Jamais sans mon corps (suite)
On s’interroge. Existeraient-ils à notre insu des lieux insoupçonnés de notre corps, nerfs, muqueuses, zones érogènes, qui pourraient vibrer au toucher ou être excités par quelque fantasme que ce soit? En aurions-nous oublié?
Oh! Attention, dans ce petit pli adipeux du corps se cache peut-être un ADN mystérieux, plus volatile que les autres, pouvant mener plus rapidement à la jouissance totale.

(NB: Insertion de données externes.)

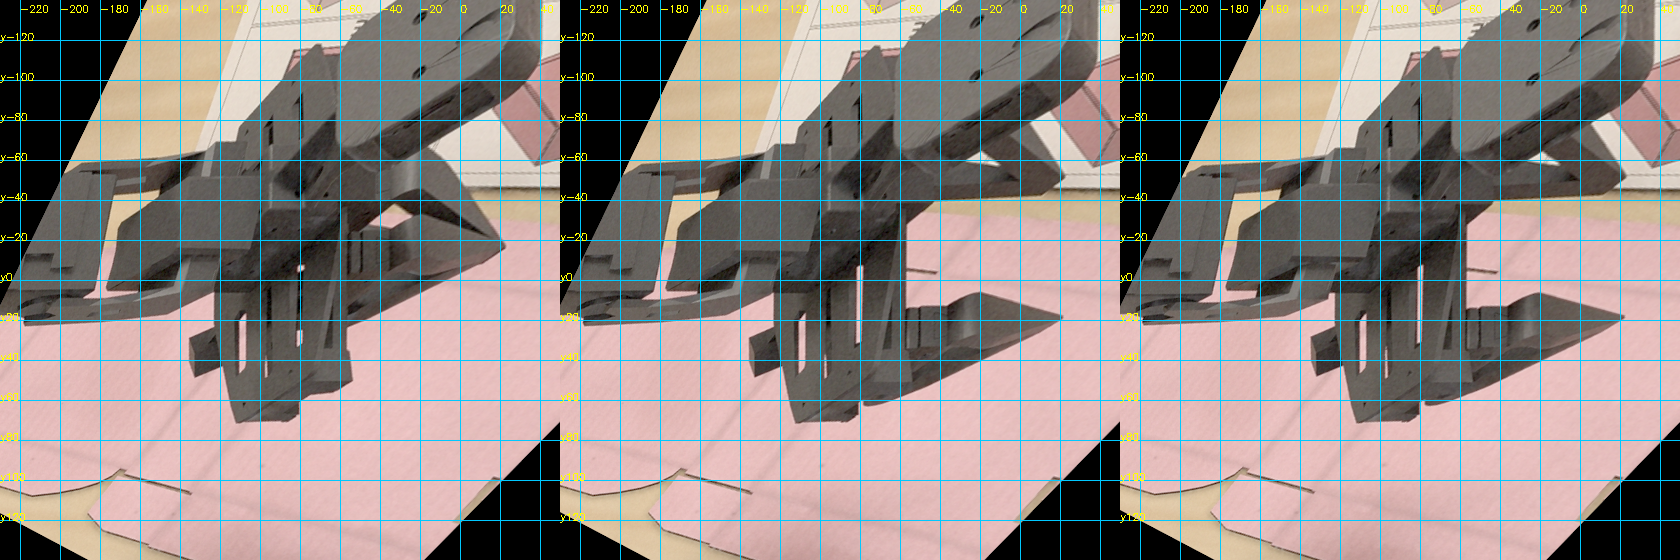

Et l’examen de conscience se poursuit : «Ai-je suffisamment écouté le monologue de mon clitoris pour connaître ses volontés, ses désirs, ses fantasmes ou encore ses soucis et ses peines?» « Ai-je vraiment mesuré la frustration de mon pénis devant tant de désirs ou de fantasmes non réalisés et auxquels il a droit, de même que sa déception de ne pas être aussi « performant» devant les nombreux défis de la vie sexuelle?» Après bien des efforts, j’ai finalement découvert mon point G, mais ai-je suffisamment travaillé pour découvrir les autres points A et C portés récemment à l’attention du monde entier par des spécialistes ? On s’en va vers l’infini en ce domaine. Une planète en suppose une autre, une galaxie une autre, et vogue la galère vers d’autres horizons érogènes prometteurs. L’imagination pour trouver de nouvelles façons de jouir et de nouveaux aphrodisiaques est sans bornes.
C’est beau, mais beaucoup s’interrogent à ce sujet. C’est comme si tout l’idéal de la vie consistait à exciter chaque nerf du corps humain et à le tenir au plus haut degré de tension, à bander à l’extrême ─ « Je bande donc je suis » ─ au rythme des désirs de plus en plus « hot ». On pense ainsi fertiliser sa vie de façon remarquable.
Nous vivons à l’ère de la sacralisation du corps comme valeur : le corps athlétique, le corps érotique, le corps romantique, sans oublier le « corps astral » et celui de son modèle absolu, le mannequin qui s’exprime à travers l’obsession de la minceur, offrant l’illusion que le modèle est la réalité. « Ceci est mon corps !», telle est la formule rituelle retenue pour cette « mystique du corps» que les grands-prêtres de la télévision et de la consommation proclament avec la conviction et l’ardeur des prophètes, contribuant à créer une certaine humanité de pacotille, ivre de vanité.
Dans un conte célèbre de Grimm, la belle-mère de Blanche-Neige entretient des doutes sur sa beauté. Dans sa fierté, elle ne peut supporter de se voir déclassée par Blanche-Neige. Elle s’adresse alors au miroir en ces termes : « Miroir, dis-moi que je suis la plus belle!». Voilà la question posée en permanence au corps.
Pour certaines personnes, le corps revêt une telle importance, que cela prend la dimension d’une véritable profession, pour ne pas dire une religion. Leur corps est présenté purement et simplement comme un objet offert à l’adoration des autres. Et alors, tout le monde se prosterne spontanément devant ces corps, mus par une excitation et un plaisir de nature autant sensuelle que sexuelle. Dans cette religion, le corps devient chemin d’Éden, chemin du paradis. Un paradis ? Pas toujours, car pour plusieurs cela devient un enfer.